SIOUX CITY, Iowa (CN) – Sen. Elizabeth Warren led a group of four Democratic presidential hopefuls at an Iowa forum that focused on perennial issues that are important to older voters.

Attendees peppered the candidates with questions about Social Security, prescription drugs prices, health care and financial security.

On each of these issues, Warren pointed to her experience as an advocate for families who struggle to stay together and her focus on fighting for underdogs.

I’ve been in this fight a long time,” Warren said, noting her work in the Senate to establish a consumer financial protection bureau that helps protect vulnerable seniors. “We need a government that’s not just on the side of those with armies of lobbyists and lots of money. We need a government that’s on the side of people.”
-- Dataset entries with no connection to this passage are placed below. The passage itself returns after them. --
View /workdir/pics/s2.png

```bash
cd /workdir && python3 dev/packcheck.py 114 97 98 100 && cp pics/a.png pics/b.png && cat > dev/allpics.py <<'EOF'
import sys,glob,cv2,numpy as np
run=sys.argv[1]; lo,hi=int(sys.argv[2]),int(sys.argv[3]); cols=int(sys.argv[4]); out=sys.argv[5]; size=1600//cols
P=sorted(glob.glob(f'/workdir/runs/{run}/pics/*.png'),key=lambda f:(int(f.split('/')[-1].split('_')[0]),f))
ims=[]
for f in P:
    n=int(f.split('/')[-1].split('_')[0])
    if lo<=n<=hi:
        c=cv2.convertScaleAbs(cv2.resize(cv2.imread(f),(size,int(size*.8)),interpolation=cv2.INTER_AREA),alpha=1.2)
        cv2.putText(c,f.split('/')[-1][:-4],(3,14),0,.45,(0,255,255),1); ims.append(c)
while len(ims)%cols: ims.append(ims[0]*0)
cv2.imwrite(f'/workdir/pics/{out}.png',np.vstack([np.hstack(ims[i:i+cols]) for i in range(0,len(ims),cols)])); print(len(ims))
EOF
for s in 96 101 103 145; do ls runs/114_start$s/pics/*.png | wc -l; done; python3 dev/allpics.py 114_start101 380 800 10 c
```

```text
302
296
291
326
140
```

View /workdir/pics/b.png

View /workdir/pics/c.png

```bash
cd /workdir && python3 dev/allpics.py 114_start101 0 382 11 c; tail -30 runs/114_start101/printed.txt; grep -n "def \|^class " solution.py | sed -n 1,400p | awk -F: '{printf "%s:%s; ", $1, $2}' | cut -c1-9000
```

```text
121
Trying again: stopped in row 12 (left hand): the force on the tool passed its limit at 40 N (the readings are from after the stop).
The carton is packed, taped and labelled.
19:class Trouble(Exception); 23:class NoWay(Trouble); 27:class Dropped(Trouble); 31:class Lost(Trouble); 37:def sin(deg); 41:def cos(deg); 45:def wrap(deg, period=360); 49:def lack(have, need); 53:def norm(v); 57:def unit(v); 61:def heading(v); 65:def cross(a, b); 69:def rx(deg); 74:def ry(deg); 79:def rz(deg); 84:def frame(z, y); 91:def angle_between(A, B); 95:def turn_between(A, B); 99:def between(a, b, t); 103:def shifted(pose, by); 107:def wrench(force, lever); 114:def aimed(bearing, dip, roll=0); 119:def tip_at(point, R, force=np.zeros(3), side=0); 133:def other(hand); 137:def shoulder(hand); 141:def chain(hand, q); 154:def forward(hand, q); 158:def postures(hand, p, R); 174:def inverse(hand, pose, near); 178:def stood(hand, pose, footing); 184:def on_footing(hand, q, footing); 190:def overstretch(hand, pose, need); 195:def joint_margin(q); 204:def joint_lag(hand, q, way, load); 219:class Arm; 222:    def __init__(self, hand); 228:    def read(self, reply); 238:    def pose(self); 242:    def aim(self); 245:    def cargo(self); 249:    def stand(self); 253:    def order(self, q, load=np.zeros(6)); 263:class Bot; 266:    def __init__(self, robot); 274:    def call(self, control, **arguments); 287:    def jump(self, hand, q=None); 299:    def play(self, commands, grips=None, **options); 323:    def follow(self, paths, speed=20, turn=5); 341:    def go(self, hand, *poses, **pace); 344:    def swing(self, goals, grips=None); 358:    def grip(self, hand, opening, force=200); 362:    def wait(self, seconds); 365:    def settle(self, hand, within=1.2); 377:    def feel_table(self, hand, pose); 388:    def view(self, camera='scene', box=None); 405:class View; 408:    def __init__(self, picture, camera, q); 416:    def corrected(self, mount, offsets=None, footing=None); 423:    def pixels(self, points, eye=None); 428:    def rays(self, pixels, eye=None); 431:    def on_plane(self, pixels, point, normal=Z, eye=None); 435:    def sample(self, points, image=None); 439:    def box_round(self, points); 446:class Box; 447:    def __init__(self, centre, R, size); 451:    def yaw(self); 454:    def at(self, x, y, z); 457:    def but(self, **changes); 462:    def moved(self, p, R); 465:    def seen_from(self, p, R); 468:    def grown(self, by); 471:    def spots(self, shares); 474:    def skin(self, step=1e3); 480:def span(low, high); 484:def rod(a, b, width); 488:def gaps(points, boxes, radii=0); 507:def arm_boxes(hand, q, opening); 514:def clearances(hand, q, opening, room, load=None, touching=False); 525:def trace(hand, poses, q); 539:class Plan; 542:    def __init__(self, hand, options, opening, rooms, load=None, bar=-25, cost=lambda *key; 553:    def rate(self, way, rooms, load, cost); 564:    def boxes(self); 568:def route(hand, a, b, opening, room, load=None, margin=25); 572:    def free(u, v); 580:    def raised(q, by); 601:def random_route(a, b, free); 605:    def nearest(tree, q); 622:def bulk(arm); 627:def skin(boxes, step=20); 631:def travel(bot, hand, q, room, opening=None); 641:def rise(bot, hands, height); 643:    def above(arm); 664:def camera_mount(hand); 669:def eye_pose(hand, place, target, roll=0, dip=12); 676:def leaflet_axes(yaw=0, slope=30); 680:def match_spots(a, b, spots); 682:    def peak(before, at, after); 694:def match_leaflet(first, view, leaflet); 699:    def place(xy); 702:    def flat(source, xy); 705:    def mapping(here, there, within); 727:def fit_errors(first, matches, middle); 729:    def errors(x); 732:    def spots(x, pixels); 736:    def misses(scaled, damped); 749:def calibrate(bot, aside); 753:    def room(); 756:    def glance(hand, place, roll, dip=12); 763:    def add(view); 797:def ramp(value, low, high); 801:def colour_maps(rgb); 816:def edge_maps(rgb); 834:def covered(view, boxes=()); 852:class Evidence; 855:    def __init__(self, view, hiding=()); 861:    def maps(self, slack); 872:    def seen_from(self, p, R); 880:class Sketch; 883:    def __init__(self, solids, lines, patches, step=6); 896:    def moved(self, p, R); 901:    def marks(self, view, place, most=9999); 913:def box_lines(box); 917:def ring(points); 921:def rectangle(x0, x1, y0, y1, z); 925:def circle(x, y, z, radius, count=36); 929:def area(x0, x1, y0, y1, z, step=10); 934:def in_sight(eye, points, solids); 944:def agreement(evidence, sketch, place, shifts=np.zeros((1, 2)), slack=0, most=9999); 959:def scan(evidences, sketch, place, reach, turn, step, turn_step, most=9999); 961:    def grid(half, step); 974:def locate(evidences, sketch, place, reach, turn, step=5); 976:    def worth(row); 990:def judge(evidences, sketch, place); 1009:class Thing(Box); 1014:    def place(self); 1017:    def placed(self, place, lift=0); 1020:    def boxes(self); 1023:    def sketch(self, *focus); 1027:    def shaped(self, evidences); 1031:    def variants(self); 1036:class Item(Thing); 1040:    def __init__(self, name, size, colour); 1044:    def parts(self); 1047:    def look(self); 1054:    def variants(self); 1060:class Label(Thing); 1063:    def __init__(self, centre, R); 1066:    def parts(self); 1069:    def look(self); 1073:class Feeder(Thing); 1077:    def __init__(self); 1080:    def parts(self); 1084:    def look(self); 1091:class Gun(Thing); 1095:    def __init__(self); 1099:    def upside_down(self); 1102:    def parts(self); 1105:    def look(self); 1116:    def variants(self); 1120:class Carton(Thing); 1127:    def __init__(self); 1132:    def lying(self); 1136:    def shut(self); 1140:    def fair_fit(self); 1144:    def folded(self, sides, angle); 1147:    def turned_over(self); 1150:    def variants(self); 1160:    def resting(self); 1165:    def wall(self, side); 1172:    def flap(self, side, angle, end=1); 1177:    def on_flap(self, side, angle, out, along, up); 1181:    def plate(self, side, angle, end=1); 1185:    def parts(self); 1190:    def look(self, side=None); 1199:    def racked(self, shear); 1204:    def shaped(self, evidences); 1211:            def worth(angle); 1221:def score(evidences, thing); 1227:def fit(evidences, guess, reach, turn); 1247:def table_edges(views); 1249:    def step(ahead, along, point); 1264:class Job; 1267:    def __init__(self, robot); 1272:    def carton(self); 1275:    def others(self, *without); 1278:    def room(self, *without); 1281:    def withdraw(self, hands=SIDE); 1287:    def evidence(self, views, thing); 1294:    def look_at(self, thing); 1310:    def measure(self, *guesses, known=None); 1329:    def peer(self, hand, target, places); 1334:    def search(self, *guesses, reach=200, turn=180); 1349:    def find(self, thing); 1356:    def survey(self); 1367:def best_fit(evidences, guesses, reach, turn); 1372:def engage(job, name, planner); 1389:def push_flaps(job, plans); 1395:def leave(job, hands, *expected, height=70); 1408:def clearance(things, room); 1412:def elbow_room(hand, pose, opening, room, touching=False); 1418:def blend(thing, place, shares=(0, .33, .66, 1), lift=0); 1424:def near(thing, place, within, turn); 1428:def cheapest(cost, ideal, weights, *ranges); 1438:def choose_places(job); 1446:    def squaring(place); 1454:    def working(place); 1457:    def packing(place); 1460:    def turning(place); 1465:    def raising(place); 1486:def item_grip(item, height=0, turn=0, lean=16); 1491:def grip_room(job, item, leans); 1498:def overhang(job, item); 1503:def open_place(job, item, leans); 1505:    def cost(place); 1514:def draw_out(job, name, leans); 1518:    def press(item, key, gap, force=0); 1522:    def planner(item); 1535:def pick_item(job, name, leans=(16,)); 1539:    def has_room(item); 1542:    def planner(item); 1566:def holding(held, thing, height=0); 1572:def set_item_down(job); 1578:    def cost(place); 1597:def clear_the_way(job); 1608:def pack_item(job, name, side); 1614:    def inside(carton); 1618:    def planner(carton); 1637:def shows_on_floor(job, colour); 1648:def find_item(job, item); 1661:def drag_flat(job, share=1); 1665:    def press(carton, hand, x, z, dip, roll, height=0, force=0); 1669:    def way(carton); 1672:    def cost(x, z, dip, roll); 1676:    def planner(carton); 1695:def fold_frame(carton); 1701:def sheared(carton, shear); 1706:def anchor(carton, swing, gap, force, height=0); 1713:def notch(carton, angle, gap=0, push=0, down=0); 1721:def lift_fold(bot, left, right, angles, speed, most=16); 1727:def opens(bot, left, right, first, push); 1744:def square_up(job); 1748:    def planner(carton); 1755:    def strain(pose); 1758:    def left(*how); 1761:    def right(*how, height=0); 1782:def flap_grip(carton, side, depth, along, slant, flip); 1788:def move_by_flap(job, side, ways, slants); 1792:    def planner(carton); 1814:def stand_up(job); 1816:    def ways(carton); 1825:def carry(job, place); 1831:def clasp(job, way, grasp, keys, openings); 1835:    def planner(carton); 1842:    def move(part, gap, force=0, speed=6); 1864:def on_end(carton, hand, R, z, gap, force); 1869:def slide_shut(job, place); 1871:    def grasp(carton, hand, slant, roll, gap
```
Warren wants to see the federal government manufacture generic prescription drugs like insulin and blood pressure medication. “I’m all for negotiating drug prices, I’m just trying to put a little more muscle behind that,” she said.

She also proposes strengthening a social safety net by providing more funding to existing programs like Social Security and Medicaid, new programs that expand access to Medicare, and giving flexibility for people to give home care to their sick elders.

It’s not just economic, it’s moral,” Warren said of health care. “We don’t know whose beloved grandchild, whose neighbor, will need help. Medicaid is about our values. We don’t know who it’s going to be, but we’re all going to pitch in money.”

Former U.S. Rep. Beto O’Rourke, entrepreneur Andrew Yang and author Marianne Williamson rounded out the panel at the AARP forum

Williamson pointed to unequal education, poverty and corporate greed as the roots of most problems faced by the country. She touted ideas to change the funding mechanism of public schools away from a system that relies of property taxes and to protect seniors from the “predatory actions” of pharmaceutical companies. She also said she would promote “economic patriotism” if she becomes president.

We’re all in this together,” Williamson said. “We need a complete rethinking of what the government owes the people of the United States.”

O’Rourke focused his comments on his “Medicare for America” plan as a balm for mental health, overcrowded prisons and stability in the lives of Americans.

Noting that some convicts he spoke to in his home county in Texas got arrested on purpose to receive mental health care, O’Rourke called county jails the largest health care facility in many cities. “We remove that kind of uncertainty and cruelty by guaranteeing mental health coverage,” he said.

O’Rourke frequently referred to prison issues and pledged to decriminalize marijuana, particularly as a way to help sick people who don’t want to use opioids to treat their maladies.

Let’s not wait for a state-by-state decision,” he said. “I’ll end that prohibition forever.”

Yang, a start-up entrepreneur, spoke of “uniquely American problems” and how to rewrite the rules of our economy and the health care system to get better deals on drug prices.

We don’t feel like owners anymore, it’s like we’re passengers on a ship,” he said, noting that companies now have little incentive to worry about the financial interests of customers. “[Pharmaceutical] companies only know dollars-and-cents. We have to hit them where it hurts.”

Yang also reassured the audience that his proposed “Freedom Dividend” would not replace Social Security retirement benefits. “We need to issue a dividend to ourselves,” he said.

Under his proposal, each American would receive $12,000 a year in universal basic income. He argued that while raising the minimum wage would not benefit all Americans – like the retired and those staying at home with children or sick relatives – universal income could ease the fiscal issue of every American.

Although the GDP and stock prices are at record highs, Yang said the rules of the current U.S. economy are not focused on allowing people to succeed. He noted rates of suicide, drug dependence and other mental health problems are on the rise.

We need to focus on our life economy. We can’t set up a race we’re all going to lose.”

Sponsored by AARP, the nation’s largest nonprofit organization dedicated to empowering people 50 and older, the event was moderated by Kathie Obradovich of the Des Moines Register and O. Kay Henderson of Radio Iowa News.

Around 200 AARP members made up the invitation-only audience.